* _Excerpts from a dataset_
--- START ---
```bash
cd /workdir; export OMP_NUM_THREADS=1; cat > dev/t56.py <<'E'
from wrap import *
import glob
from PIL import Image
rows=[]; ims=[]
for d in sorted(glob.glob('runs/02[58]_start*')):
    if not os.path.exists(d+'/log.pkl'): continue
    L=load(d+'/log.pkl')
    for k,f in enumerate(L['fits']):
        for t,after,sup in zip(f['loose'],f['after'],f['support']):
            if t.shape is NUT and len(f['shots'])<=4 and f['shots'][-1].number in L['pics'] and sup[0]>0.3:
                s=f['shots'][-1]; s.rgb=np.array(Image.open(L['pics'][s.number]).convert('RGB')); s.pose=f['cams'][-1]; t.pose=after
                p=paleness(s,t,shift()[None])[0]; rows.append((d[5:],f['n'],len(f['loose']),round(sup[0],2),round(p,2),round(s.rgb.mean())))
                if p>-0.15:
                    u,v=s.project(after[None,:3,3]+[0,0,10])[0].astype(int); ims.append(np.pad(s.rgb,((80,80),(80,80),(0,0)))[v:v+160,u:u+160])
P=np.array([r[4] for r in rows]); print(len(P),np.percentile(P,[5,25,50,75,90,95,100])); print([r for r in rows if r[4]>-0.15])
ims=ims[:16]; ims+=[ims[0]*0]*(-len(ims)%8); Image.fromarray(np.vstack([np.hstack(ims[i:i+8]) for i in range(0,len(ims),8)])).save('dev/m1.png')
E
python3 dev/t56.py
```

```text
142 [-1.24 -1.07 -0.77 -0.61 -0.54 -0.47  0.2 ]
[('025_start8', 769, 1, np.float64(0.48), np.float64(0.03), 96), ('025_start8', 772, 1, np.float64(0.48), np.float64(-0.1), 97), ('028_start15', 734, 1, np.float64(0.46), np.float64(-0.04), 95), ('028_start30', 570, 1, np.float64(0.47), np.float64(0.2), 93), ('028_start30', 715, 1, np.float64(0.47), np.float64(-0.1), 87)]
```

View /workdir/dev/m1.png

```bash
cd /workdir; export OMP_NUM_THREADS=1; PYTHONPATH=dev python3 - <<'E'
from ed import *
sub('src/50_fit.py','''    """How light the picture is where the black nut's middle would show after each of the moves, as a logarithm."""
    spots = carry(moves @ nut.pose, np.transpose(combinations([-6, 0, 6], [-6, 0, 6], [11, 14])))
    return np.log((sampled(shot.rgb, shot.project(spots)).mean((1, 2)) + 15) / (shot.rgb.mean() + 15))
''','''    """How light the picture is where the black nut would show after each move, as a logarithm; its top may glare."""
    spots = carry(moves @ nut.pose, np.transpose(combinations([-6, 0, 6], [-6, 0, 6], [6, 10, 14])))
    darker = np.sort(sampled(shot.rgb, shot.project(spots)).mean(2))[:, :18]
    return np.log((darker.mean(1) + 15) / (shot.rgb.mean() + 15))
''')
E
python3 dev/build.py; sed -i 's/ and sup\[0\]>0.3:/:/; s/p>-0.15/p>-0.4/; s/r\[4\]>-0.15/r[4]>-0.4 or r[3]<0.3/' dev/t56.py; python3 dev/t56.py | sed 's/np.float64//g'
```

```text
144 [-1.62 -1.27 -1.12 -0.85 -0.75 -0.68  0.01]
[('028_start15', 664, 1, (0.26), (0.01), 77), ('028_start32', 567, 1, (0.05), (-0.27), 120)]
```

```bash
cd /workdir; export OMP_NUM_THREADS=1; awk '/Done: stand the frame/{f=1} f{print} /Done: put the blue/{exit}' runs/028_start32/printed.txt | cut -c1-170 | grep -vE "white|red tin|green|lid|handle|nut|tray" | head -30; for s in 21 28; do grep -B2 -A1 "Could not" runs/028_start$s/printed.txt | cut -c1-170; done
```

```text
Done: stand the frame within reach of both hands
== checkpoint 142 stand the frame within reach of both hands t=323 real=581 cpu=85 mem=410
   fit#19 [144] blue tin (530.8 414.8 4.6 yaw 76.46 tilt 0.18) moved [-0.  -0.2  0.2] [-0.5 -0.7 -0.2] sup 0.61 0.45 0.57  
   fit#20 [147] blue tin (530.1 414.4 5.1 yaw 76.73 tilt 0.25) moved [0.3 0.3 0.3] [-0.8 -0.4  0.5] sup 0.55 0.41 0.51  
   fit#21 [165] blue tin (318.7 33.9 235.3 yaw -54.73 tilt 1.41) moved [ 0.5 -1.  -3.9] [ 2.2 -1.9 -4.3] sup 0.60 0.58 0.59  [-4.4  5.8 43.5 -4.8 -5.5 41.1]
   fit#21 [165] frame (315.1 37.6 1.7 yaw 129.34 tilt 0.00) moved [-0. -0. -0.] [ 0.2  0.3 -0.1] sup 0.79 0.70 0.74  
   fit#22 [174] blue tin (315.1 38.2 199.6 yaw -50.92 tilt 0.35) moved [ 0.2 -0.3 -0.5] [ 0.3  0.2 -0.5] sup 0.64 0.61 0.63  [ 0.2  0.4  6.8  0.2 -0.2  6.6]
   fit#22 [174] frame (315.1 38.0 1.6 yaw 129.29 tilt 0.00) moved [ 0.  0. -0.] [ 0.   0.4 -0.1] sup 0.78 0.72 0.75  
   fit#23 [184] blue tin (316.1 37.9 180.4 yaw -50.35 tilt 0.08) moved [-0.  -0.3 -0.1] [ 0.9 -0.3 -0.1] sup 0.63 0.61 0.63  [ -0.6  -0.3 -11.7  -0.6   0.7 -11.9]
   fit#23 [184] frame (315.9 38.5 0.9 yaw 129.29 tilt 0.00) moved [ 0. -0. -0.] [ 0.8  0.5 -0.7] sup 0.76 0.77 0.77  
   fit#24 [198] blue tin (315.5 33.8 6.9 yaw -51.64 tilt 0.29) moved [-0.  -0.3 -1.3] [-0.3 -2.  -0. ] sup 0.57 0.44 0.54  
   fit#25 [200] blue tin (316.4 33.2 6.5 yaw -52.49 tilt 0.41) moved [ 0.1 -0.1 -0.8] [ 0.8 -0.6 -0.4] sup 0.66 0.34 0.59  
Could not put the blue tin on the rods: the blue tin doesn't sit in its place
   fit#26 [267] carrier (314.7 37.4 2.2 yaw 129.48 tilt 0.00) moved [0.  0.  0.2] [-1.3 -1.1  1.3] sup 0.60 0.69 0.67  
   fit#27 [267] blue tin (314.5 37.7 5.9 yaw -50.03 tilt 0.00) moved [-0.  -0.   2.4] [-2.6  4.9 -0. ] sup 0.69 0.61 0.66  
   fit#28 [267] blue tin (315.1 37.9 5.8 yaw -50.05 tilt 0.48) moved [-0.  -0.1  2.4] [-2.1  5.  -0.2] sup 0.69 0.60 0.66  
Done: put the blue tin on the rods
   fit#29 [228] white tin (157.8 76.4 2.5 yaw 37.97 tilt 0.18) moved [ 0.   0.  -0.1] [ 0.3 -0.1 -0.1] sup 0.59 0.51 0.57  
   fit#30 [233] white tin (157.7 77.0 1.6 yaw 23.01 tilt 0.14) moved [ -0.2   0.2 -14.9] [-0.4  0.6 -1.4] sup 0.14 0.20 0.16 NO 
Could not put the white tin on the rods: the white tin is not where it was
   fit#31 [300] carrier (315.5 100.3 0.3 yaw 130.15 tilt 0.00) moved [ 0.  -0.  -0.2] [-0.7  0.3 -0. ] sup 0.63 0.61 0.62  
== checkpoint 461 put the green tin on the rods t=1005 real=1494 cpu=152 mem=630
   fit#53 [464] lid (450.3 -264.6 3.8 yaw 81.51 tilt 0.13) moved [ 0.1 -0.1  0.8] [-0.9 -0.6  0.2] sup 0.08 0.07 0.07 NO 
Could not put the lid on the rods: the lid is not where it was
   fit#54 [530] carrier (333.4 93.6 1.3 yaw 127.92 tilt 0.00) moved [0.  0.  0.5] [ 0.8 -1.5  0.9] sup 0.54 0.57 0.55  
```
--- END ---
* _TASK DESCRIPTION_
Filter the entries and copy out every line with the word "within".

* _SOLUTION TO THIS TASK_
Done: stand the frame within reach of both hands
== checkpoint 142 stand the frame within reach of both hands t=323 real=581 cpu=85 mem=410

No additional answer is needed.